Privilege Blog

Gratitude Reconsidered, Or, Saturday Morning at 8:43am

I’ve always struggled with Internet Gratitude. Feels too much like mayonnaise on a lens; smearing over life’s hardships so as not to mind the things that everyone does, in fact, mind. And in my darkest moments, Internet Gratitude for women looks like a tool of oppression. “No, we won’t listen to you, we won’t acknowledge your labor, now go in the corner and feel grateful for this wilted daisy in a jar. Drat, we forgot the Smuckers label.” Not my nature, that.

When I was young, admonishments to be grateful felt like shaming. I knew I was fortunate, who would not, but still I struggled as young people do and in trying to remember gratitude I’d skip right to mortification. Only a jerk would feel bad amid such abundance.

But after these last several years of painful events, no need to reiterate what they were, I feel differently. Gratitude is neither rose-pink nor umber, shameful. Gratitude, I now find to be more of a real happiness limned with sorrow which you may not be experiencing at the moment but know pretty well. Better than you might want to. When I am grateful now I am precisely because I know nothing’s guaranteed.

Somewhere between honey and vinegar. Maybe a very ripe orange, leaves attached.

Have a wonderful weekend. Nothing is guaranteed and good moments are good.

 

17 Responses

  1. I have been in the garden all morning. I ache all over. I sit down and find your oh so apt words. Thank you. I think I have been inspired to sit in the shady corner of my patio and let my thoughts meander where they will.

    1. You are so welcome. Gardens are good at gratitude, I think. They appreciate care but they get really mad when they don’t get it;)

  2. My gratitude has taken on a much angrier edge — I’m so lucky, but why does it take luck to have needs and wants met, why don’t we make sure we all do?

    Your tool of oppression observation is brilliant. Just one more way to control us.

  3. At this stage of life, for me, sometimes gratitude is desperation.
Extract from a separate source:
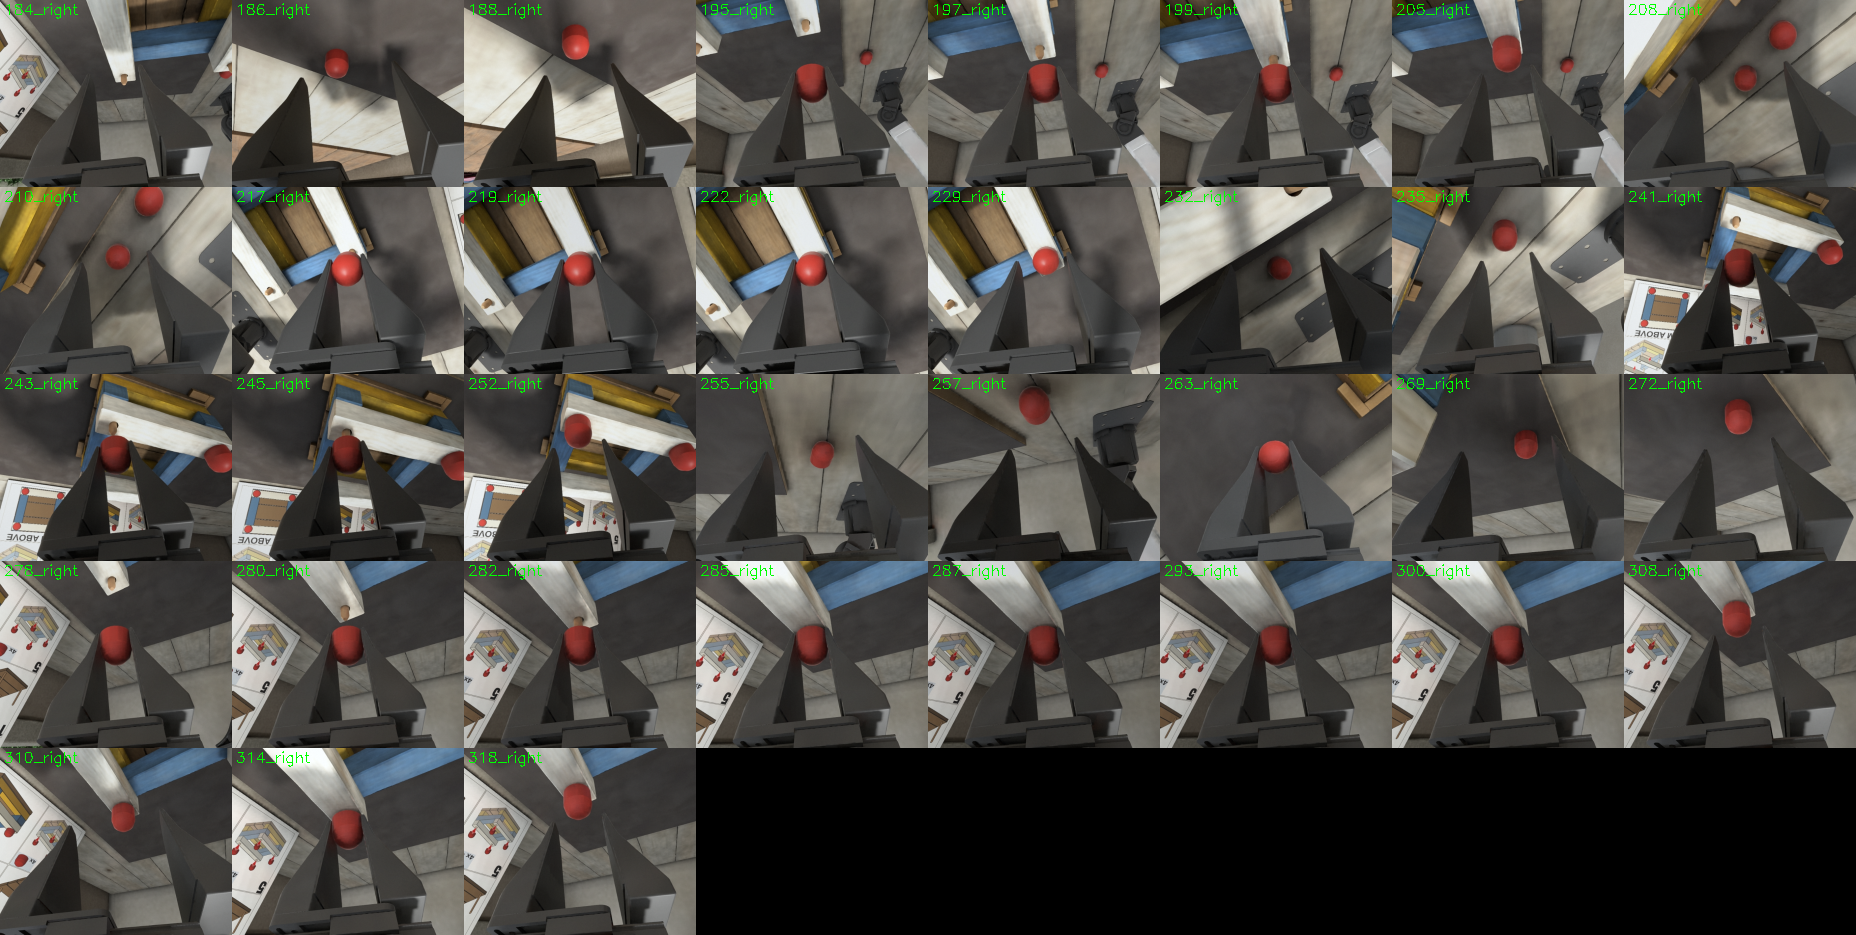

Something, anything, to grab onto amidst the rest (my 70s have brought great challenge thus far). A life preserver. I take hold. I try to hope, with all my might.

    1. I am so sorry the 70s have been tough. I want you to be able to voice the desperation and the gratitude and also get solace for your challenges. All of our humanity and our feelings are important.

  4. Exactly how I feel about 2024 gratitude.

    One of my friends suggested a grievances and gratitude journal.

  5. Your musings so often are so on point. I enjoy reading your take on life and love the thoughts that arise after reading your writing. So in this, I feel gratitude that I was led to your site many years ago.

    1. Laura, that’s really nice of you to say. It’s a real balm, to have the crew here reading my thoughts that often feel off the wall to me. Even better if someone finds them to be on point.

  6. “Internet Gratitude”!

    My father put it well some years and years ago, “I’m just glad I woke up today.”

  7. Ha! Just the other day I scrolled into a video clip in which Drew Barrymore was asking Hugh Grant if he kept a gratitude journal, and he answered briskly, “Don’t be silly!’. . . . but conceded that he did keep “a list of things I hate.”
    But seriously . . .
    Like you, I sometimes find a toxic positivity, a coercion, in the suggestion or expectation that we be “grateful.” As well, I worry sometimes that expressing my gratitude in certain spaces (social media included) I may simply seem to be flaunting privilege. But that said, I think that cultivating gratitude, keeping all the senses open for the world’s beauty and our own good fortune, however fleeting, is perhaps one of the only ways to keep despair at bay. . .
    I’m grateful for your words each Saturday and for your friendship, and I wish that you experience genuine gratitude this very weekend, perhaps in your garden. xoxo

    1. Cultivating genuine gratitude has to be one of the best ways to keep on an even keel, and to remember how truly wonderful sheer being alive can be. I agree, our senses are the best path. And thank you, Frances, I am truly grateful to have met you too.

  8. Hello Lisa, Ogden Nash, in one of his humorous poems, makes the distinction between the happiness that derives from a good event (like getting money) and that which merely acknowledges the absence of worse luck. Speaking of which, although I do not eat preserves anymore, there are worse brands than Smuckers!